笔者曾在去年12月17日的《广州日报》上撰文指出:根据国务院颁行的《收费公路管理条例》,“技术等级为二级以下(含二级)的公路不得收费。但是,在国家确定的中西部省、自治区、直辖市建设的二级公路,其连续里程60公里以上的,经依法批准,可以收取车辆通行费。”依据此项规定,除了符合“在国家确定的中西部省、自治区、直辖市建设的二级公路,其连续里程60公里以上的,经依法批准”这三项条件外的其他二级公路收费,均为违法。
也许有人会辩解说,法律虽未规定城市公路可以收费,但也没有规定城市公路不可以收费。因此,一些大城市为解决贷款修路的还贷难题而收取通行费,并不算违法。但问题恰恰在于,“对公权力而言,法无明文规定即不可为。”只要是法律没有明确规定的,公权力机关就不能去做。如果政府要向行政相对人收费通行费,就必须具备法律依据。

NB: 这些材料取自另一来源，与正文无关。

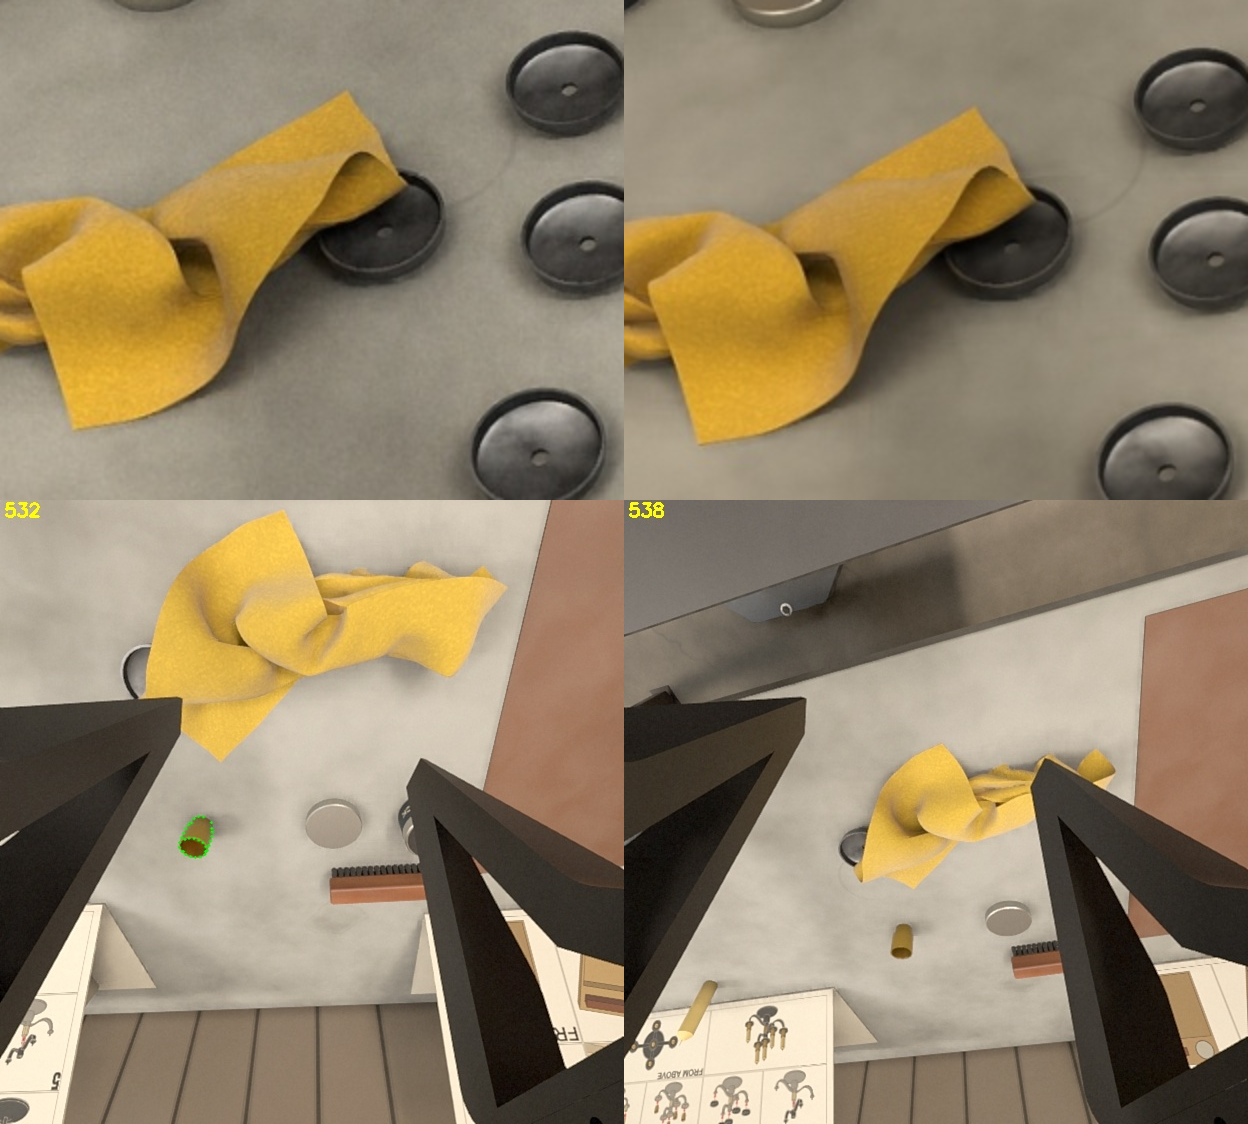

由于行政收费是政府利用公权力在掏公众的钱包,为防止行政权对私权的侵犯,《立法法》还明确规定,对此类“对非国有财产的征收”必须制定“法律”。 此处的“法律”,专指全国人大及其常委会通过的规范性文件。以行政强制力向行政相对人强行征收“通行费”,正可视为“对非国有财产的征收”。遍查法律,我们根本找不出通行费的依据。无法律依据的通行费,就是违法收费。
违法收费的泛滥,源于法律信仰的缺失,更源于一个有效的违法审查机制的匮乏。不可否认,多数城市在收取通行费上都制定了自己的行政规章甚至地方性法规,问题在于,这些试图将违法的通行费合法化的地方立法,由于没有宪法和法律的授权,因而还是属于违法立法。通行费正是法律冲突频仍的一个典型例证。基于对自身利益的追求,作为法律执行机关的行政机关有更多的违法内因。只有一个有效的违法审查机制才能终结这层出不穷的法律冲突。
我国并非没有违法审查,只是这种违法审查基本无效。依《立法法》的规定,公民认为行政法规同宪法或法律相抵触的,可以向全国人大常委会书面提出进行审查的建议。现实的难题在于,作为一项完整的制度,违法审查理应包括提起、受理、审查、确认、处理等环节。如果仅有公民提起违法审查,而作为受理机关的全国人大常委会却不确认、审查与处理,违法审查也不过是形同虚设。多年来,公民提请违法审查的例子屡有可见,我们却没有看到一例因与上位法冲突而被全国人大常委会宣布无效的个案。以违法立法来追求地方利益的“利”是如此丰厚,而被查处的几率又等于零。哪个城市不愿意收取通行费呢——虽然这些城市的领导者很可能也知道这一收费行为不合法。